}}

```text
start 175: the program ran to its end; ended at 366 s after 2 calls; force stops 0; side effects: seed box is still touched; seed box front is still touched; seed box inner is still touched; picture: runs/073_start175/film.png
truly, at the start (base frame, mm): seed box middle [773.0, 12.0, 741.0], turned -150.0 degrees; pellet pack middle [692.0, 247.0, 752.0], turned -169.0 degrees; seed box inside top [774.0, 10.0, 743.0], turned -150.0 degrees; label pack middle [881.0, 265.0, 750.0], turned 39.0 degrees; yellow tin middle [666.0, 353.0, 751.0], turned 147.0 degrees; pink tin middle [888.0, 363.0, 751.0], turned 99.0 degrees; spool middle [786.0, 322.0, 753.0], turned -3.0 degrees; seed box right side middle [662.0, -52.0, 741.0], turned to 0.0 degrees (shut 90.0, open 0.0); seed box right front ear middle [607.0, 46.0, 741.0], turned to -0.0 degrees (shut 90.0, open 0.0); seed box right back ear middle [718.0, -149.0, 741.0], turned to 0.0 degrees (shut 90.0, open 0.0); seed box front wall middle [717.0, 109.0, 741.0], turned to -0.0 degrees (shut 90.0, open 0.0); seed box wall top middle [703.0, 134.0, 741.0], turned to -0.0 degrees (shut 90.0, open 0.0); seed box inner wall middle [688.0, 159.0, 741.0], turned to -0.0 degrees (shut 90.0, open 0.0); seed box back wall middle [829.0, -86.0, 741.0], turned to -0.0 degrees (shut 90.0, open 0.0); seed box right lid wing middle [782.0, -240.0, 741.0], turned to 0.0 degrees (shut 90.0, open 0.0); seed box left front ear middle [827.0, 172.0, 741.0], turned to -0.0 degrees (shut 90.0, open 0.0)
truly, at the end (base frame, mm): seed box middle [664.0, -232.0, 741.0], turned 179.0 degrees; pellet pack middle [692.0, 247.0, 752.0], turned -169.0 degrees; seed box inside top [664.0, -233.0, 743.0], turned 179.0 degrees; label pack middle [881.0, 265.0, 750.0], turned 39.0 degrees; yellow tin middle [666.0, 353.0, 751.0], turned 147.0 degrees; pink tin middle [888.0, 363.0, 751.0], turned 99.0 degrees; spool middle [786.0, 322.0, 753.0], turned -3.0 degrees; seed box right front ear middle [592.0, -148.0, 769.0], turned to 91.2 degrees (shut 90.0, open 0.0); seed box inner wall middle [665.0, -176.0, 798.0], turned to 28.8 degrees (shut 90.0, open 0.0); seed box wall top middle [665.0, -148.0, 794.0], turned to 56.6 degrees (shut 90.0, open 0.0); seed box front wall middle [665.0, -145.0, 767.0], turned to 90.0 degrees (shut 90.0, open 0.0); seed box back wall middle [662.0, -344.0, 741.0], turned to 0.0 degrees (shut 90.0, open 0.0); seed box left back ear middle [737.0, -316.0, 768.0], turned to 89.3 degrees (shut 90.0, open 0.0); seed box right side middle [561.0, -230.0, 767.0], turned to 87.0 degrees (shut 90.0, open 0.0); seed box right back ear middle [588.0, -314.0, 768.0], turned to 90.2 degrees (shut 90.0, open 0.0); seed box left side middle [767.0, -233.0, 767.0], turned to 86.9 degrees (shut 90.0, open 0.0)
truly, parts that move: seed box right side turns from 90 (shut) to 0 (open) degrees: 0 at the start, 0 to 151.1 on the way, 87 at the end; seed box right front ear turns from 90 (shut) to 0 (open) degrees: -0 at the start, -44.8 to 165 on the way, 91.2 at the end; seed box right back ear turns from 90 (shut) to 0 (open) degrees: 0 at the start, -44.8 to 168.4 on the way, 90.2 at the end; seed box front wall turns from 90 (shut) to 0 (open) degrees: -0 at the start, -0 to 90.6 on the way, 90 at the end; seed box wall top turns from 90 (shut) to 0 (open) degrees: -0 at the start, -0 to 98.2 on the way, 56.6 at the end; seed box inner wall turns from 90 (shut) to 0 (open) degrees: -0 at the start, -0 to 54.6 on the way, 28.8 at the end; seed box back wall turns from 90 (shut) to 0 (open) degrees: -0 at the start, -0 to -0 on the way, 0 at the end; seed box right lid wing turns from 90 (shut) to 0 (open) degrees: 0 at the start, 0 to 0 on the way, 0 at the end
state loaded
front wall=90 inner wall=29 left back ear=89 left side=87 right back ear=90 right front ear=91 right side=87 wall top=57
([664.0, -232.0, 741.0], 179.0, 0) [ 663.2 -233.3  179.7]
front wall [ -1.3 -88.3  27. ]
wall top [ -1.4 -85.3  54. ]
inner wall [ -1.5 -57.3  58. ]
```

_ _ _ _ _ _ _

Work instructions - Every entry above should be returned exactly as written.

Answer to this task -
}}

```text
start 175: the program ran to its end; ended at 366 s after 2 calls; force stops 0; side effects: seed box is still touched; seed box front is still touched; seed box inner is still touched; picture: runs/073_start175/film.png
truly, at the start (base frame, mm): seed box middle [773.0, 12.0, 741.0], turned -150.0 degrees; pellet pack middle [692.0, 247.0, 752.0], turned -169.0 degrees; seed box inside top [774.0, 10.0, 743.0], turned -150.0 degrees; label pack middle [881.0, 265.0, 750.0], turned 39.0 degrees; yellow tin middle [666.0, 353.0, 751.0], turned 147.0 degrees; pink tin middle [888.0, 363.0, 751.0], turned 99.0 degrees; spool middle [786.0, 322.0, 753.0], turned -3.0 degrees; seed box right side middle [662.0, -52.0, 741.0], turned to 0.0 degrees (shut 90.0, open 0.0); seed box right front ear middle [607.0, 46.0, 741.0], turned to -0.0 degrees (shut 90.0, open 0.0); seed box right back ear middle [718.0, -149.0, 741.0], turned to 0.0 degrees (shut 90.0, open 0.0); seed box front wall middle [717.0, 109.0, 741.0], turned to -0.0 degrees (shut 90.0, open 0.0); seed box wall top middle [703.0, 134.0, 741.0], turned to -0.0 degrees (shut 90.0, open 0.0); seed box inner wall middle [688.0, 159.0, 741.0], turned to -0.0 degrees (shut 90.0, open 0.0); seed box back wall middle [829.0, -86.0, 741.0], turned to -0.0 degrees (shut 90.0, open 0.0); seed box right lid wing middle [782.0, -240.0, 741.0], turned to 0.0 degrees (shut 90.0, open 0.0); seed box left front ear middle [827.0, 172.0, 741.0], turned to -0.0 degrees (shut 90.0, open 0.0)
truly, at the end (base frame, mm): seed box middle [664.0, -232.0, 741.0], turned 179.0 degrees; pellet pack middle [692.0, 247.0, 752.0], turned -169.0 degrees; seed box inside top [664.0, -233.0, 743.0], turned 179.0 degrees; label pack middle [881.0, 265.0, 750.0], turned 39.0 degrees; yellow tin middle [666.0, 353.0, 751.0], turned 147.0 degrees; pink tin middle [888.0, 363.0, 751.0], turned 99.0 degrees; spool middle [786.0, 322.0, 753.0], turned -3.0 degrees; seed box right front ear middle [592.0, -148.0, 769.0], turned to 91.2 degrees (shut 90.0, open 0.0); seed box inner wall middle [665.0, -176.0, 798.0], turned to 28.8 degrees (shut 90.0, open 0.0); seed box wall top middle [665.0, -148.0, 794.0], turned to 56.6 degrees (shut 90.0, open 0.0); seed box front wall middle [665.0, -145.0, 767.0], turned to 90.0 degrees (shut 90.0, open 0.0); seed box back wall middle [662.0, -344.0, 741.0], turned to 0.0 degrees (shut 90.0, open 0.0); seed box left back ear middle [737.0, -316.0, 768.0], turned to 89.3 degrees (shut 90.0, open 0.0); seed box right side middle [561.0, -230.0, 767.0], turned to 87.0 degrees (shut 90.0, open 0.0); seed box right back ear middle [588.0, -314.0, 768.0], turned to 90.2 degrees (shut 90.0, open 0.0); seed box left side middle [767.0, -233.0, 767.0], turned to 86.9 degrees (shut 90.0, open 0.0)
truly, parts that move: seed box right side turns from 90 (shut) to 0 (open) degrees: 0 at the start, 0 to 151.1 on the way, 87 at the end; seed box right front ear turns from 90 (shut) to 0 (open) degrees: -0 at the start, -44.8 to 165 on the way, 91.2 at the end; seed box right back ear turns from 90 (shut) to 0 (open) degrees: 0 at the start, -44.8 to 168.4 on the way, 90.2 at the end; seed box front wall turns from 90 (shut) to 0 (open) degrees: -0 at the start, -0 to 90.6 on the way, 90 at the end; seed box wall top turns from 90 (shut) to 0 (open) degrees: -0 at the start, -0 to 98.2 on the way, 56.6 at the end; seed box inner wall turns from 90 (shut) to 0 (open) degrees: -0 at the start, -0 to 54.6 on the way, 28.8 at the end; seed box back wall turns from 90 (shut) to 0 (open) degrees: -0 at the start, -0 to -0 on the way, 0 at the end; seed box right lid wing turns from 90 (shut) to 0 (open) degrees: 0 at the start, 0 to 0 on the way, 0 at the end
state loaded
front wall=90 inner wall=29 left back ear=89 left side=87 right back ear=90 right front ear=91 right side=87 wall top=57
([664.0, -232.0, 741.0], 179.0, 0) [ 663.2 -233.3  179.7]
front wall [ -1.3 -88.3  27. ]
wall top [ -1.4 -85.3  54. ]
inner wall [ -1.5 -57.3  58. ]
```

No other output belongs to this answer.